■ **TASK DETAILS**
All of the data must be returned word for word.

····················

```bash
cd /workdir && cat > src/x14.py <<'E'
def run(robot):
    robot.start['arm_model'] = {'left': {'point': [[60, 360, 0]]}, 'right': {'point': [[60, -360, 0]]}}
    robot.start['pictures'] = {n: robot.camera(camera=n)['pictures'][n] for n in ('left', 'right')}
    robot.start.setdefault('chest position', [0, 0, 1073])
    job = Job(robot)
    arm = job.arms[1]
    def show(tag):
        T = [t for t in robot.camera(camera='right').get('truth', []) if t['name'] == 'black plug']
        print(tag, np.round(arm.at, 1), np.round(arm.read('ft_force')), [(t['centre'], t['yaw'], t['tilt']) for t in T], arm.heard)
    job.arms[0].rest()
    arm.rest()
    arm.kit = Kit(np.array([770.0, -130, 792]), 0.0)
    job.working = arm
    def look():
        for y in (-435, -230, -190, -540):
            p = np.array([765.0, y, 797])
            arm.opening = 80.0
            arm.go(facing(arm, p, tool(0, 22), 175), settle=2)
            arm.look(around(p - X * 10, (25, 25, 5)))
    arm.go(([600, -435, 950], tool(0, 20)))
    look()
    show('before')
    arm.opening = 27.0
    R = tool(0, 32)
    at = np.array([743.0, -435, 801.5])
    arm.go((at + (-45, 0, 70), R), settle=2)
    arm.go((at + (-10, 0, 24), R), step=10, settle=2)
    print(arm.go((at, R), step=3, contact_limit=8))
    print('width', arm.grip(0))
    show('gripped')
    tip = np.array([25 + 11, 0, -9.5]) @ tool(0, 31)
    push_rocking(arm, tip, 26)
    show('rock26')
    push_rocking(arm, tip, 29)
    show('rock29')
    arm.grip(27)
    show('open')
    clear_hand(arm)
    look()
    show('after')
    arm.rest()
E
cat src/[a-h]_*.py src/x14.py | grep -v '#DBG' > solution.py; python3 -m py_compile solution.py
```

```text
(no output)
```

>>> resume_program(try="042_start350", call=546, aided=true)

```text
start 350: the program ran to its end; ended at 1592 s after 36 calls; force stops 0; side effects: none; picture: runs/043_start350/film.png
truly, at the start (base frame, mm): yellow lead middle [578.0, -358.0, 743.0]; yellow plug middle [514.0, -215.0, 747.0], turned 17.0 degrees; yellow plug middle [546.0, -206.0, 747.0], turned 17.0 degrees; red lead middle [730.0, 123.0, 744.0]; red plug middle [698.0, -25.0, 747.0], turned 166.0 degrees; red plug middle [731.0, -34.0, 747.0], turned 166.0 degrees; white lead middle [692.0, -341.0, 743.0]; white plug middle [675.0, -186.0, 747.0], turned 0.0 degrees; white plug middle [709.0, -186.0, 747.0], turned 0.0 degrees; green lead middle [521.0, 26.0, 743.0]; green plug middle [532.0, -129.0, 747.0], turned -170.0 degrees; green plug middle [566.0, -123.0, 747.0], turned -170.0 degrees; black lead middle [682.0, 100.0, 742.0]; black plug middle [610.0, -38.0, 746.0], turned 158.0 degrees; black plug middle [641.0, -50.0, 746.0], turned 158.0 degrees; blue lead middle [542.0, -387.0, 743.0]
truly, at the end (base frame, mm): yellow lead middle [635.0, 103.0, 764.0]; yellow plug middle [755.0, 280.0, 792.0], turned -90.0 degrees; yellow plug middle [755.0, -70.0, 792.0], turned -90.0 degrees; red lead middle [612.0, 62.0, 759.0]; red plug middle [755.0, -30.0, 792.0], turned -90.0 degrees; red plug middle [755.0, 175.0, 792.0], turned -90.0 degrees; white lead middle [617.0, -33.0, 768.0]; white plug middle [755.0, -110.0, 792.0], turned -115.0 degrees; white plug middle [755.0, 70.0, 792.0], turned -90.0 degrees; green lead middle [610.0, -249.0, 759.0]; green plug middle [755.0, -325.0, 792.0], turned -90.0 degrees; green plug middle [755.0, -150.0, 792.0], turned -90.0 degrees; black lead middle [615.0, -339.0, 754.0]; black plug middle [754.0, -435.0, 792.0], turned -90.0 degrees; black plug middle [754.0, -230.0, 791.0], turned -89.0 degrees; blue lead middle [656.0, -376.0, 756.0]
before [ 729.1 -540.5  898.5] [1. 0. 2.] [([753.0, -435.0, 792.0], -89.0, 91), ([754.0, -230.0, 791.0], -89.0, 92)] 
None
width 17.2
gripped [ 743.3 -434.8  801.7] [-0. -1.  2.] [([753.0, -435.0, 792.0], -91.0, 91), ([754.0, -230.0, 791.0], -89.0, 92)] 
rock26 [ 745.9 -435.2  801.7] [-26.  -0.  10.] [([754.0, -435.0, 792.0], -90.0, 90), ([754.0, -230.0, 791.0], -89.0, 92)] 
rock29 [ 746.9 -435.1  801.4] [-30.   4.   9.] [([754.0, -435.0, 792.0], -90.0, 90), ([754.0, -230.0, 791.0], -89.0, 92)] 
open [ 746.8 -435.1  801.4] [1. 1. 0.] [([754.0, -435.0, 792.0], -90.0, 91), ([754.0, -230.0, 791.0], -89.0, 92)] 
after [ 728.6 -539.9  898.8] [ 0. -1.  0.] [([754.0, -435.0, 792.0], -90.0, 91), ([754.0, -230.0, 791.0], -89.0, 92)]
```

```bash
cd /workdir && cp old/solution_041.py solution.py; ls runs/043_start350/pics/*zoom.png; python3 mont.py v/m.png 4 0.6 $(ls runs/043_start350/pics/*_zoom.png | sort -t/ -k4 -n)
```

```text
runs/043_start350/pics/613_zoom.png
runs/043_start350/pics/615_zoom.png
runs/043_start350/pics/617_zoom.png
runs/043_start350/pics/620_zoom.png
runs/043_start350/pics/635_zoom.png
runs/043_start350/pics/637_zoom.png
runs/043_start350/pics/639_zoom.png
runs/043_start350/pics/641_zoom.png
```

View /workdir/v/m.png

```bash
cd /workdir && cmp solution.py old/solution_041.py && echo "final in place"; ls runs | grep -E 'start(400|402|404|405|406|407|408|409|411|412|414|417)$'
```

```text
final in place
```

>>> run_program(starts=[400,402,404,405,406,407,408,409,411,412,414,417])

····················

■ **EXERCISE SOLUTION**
```bash
cd /workdir && cat > src/x14.py <<'E'
def run(robot):
    robot.start['arm_model'] = {'left': {'point': [[60, 360, 0]]}, 'right': {'point': [[60, -360, 0]]}}
    robot.start['pictures'] = {n: robot.camera(camera=n)['pictures'][n] for n in ('left', 'right')}
    robot.start.setdefault('chest position', [0, 0, 1073])
    job = Job(robot)
    arm = job.arms[1]
    def show(tag):
        T = [t for t in robot.camera(camera='right').get('truth', []) if t['name'] == 'black plug']
        print(tag, np.round(arm.at, 1), np.round(arm.read('ft_force')), [(t['centre'], t['yaw'], t['tilt']) for t in T], arm.heard)
    job.arms[0].rest()
    arm.rest()
    arm.kit = Kit(np.array([770.0, -130, 792]), 0.0)
    job.working = arm
    def look():
        for y in (-435, -230, -190, -540):
            p = np.array([765.0, y, 797])
            arm.opening = 80.0
            arm.go(facing(arm, p, tool(0, 22), 175), settle=2)
            arm.look(around(p - X * 10, (25, 25, 5)))
    arm.go(([600, -435, 950], tool(0, 20)))
    look()
    show('before')
    arm.opening = 27.0
    R = tool(0, 32)
    at = np.array([743.0, -435, 801.5])
    arm.go((at + (-45, 0, 70), R), settle=2)
    arm.go((at + (-10, 0, 24), R), step=10, settle=2)
    print(arm.go((at, R), step=3, contact_limit=8))
    print('width', arm.grip(0))
    show('gripped')
    tip = np.array([25 + 11, 0, -9.5]) @ tool(0, 31)
    push_rocking(arm, tip, 26)
    show('rock26')
    push_rocking(arm, tip, 29)
    show('rock29')
    arm.grip(27)
    show('open')
    clear_hand(arm)
    look()
    show('after')
    arm.rest()
E
cat src/[a-h]_*.py src/x14.py | grep -v '#DBG' > solution.py; python3 -m py_compile solution.py
```

```text
(no output)
```

>>> resume_program(try="042_start350", call=546, aided=true)

```text
start 350: the program ran to its end; ended at 1592 s after 36 calls; force stops 0; side effects: none; picture: runs/043_start350/film.png
truly, at the start (base frame, mm): yellow lead middle [578.0, -358.0, 743.0]; yellow plug middle [514.0, -215.0, 747.0], turned 17.0 degrees; yellow plug middle [546.0, -206.0, 747.0], turned 17.0 degrees; red lead middle [730.0, 123.0, 744.0]; red plug middle [698.0, -25.0, 747.0], turned 166.0 degrees; red plug middle [731.0, -34.0, 747.0], turned 166.0 degrees; white lead middle [692.0, -341.0, 743.0]; white plug middle [675.0, -186.0, 747.0], turned 0.0 degrees; white plug middle [709.0, -186.0, 747.0], turned 0.0 degrees; green lead middle [521.0, 26.0, 743.0]; green plug middle [532.0, -129.0, 747.0], turned -170.0 degrees; green plug middle [566.0, -123.0, 747.0], turned -170.0 degrees; black lead middle [682.0, 100.0, 742.0]; black plug middle [610.0, -38.0, 746.0], turned 158.0 degrees; black plug middle [641.0, -50.0, 746.0], turned 158.0 degrees; blue lead middle [542.0, -387.0, 743.0]
truly, at the end (base frame, mm): yellow lead middle [635.0, 103.0, 764.0]; yellow plug middle [755.0, 280.0, 792.0], turned -90.0 degrees; yellow plug middle [755.0, -70.0, 792.0], turned -90.0 degrees; red lead middle [612.0, 62.0, 759.0]; red plug middle [755.0, -30.0, 792.0], turned -90.0 degrees; red plug middle [755.0, 175.0, 792.0], turned -90.0 degrees; white lead middle [617.0, -33.0, 768.0]; white plug middle [755.0, -110.0, 792.0], turned -115.0 degrees; white plug middle [755.0, 70.0, 792.0], turned -90.0 degrees; green lead middle [610.0, -249.0, 759.0]; green plug middle [755.0, -325.0, 792.0], turned -90.0 degrees; green plug middle [755.0, -150.0, 792.0], turned -90.0 degrees; black lead middle [615.0, -339.0, 754.0]; black plug middle [754.0, -435.0, 792.0], turned -90.0 degrees; black plug middle [754.0, -230.0, 791.0], turned -89.0 degrees; blue lead middle [656.0, -376.0, 756.0]
before [ 729.1 -540.5  898.5] [1. 0. 2.] [([753.0, -435.0, 792.0], -89.0, 91), ([754.0, -230.0, 791.0], -89.0, 92)] 
None
width 17.2
gripped [ 743.3 -434.8  801.7] [-0. -1.  2.] [([753.0, -435.0, 792.0], -91.0, 91), ([754.0, -230.0, 791.0], -89.0, 92)] 
rock26 [ 745.9 -435.2  801.7] [-26.  -0.  10.] [([754.0, -435.0, 792.0], -90.0, 90), ([754.0, -230.0, 791.0], -89.0, 92)] 
rock29 [ 746.9 -435.1  801.4] [-30.   4.   9.] [([754.0, -435.0, 792.0], -90.0, 90), ([754.0, -230.0, 791.0], -89.0, 92)] 
open [ 746.8 -435.1  801.4] [1. 1. 0.] [([754.0, -435.0, 792.0], -90.0, 91), ([754.0, -230.0, 791.0], -89.0, 92)] 
after [ 728.6 -539.9  898.8] [ 0. -1.  0.] [([754.0, -435.0, 792.0], -90.0, 91), ([754.0, -230.0, 791.0], -89.0, 92)]
```

```bash
cd /workdir && cp old/solution_041.py solution.py; ls runs/043_start350/pics/*zoom.png; python3 mont.py v/m.png 4 0.6 $(ls runs/043_start350/pics/*_zoom.png | sort -t/ -k4 -n)
```

```text
runs/043_start350/pics/613_zoom.png
runs/043_start350/pics/615_zoom.png
runs/043_start350/pics/617_zoom.png
runs/043_start350/pics/620_zoom.png
runs/043_start350/pics/635_zoom.png
runs/043_start350/pics/637_zoom.png
runs/043_start350/pics/639_zoom.png
runs/043_start350/pics/641_zoom.png
```

View /workdir/v/m.png

```bash
cd /workdir && cmp solution.py old/solution_041.py && echo "final in place"; ls runs | grep -E 'start(400|402|404|405|406|407|408|409|411|412|414|417)$'
```

```text
final in place
```

>>> run_program(starts=[400,402,404,405,406,407,408,409,411,412,414,417])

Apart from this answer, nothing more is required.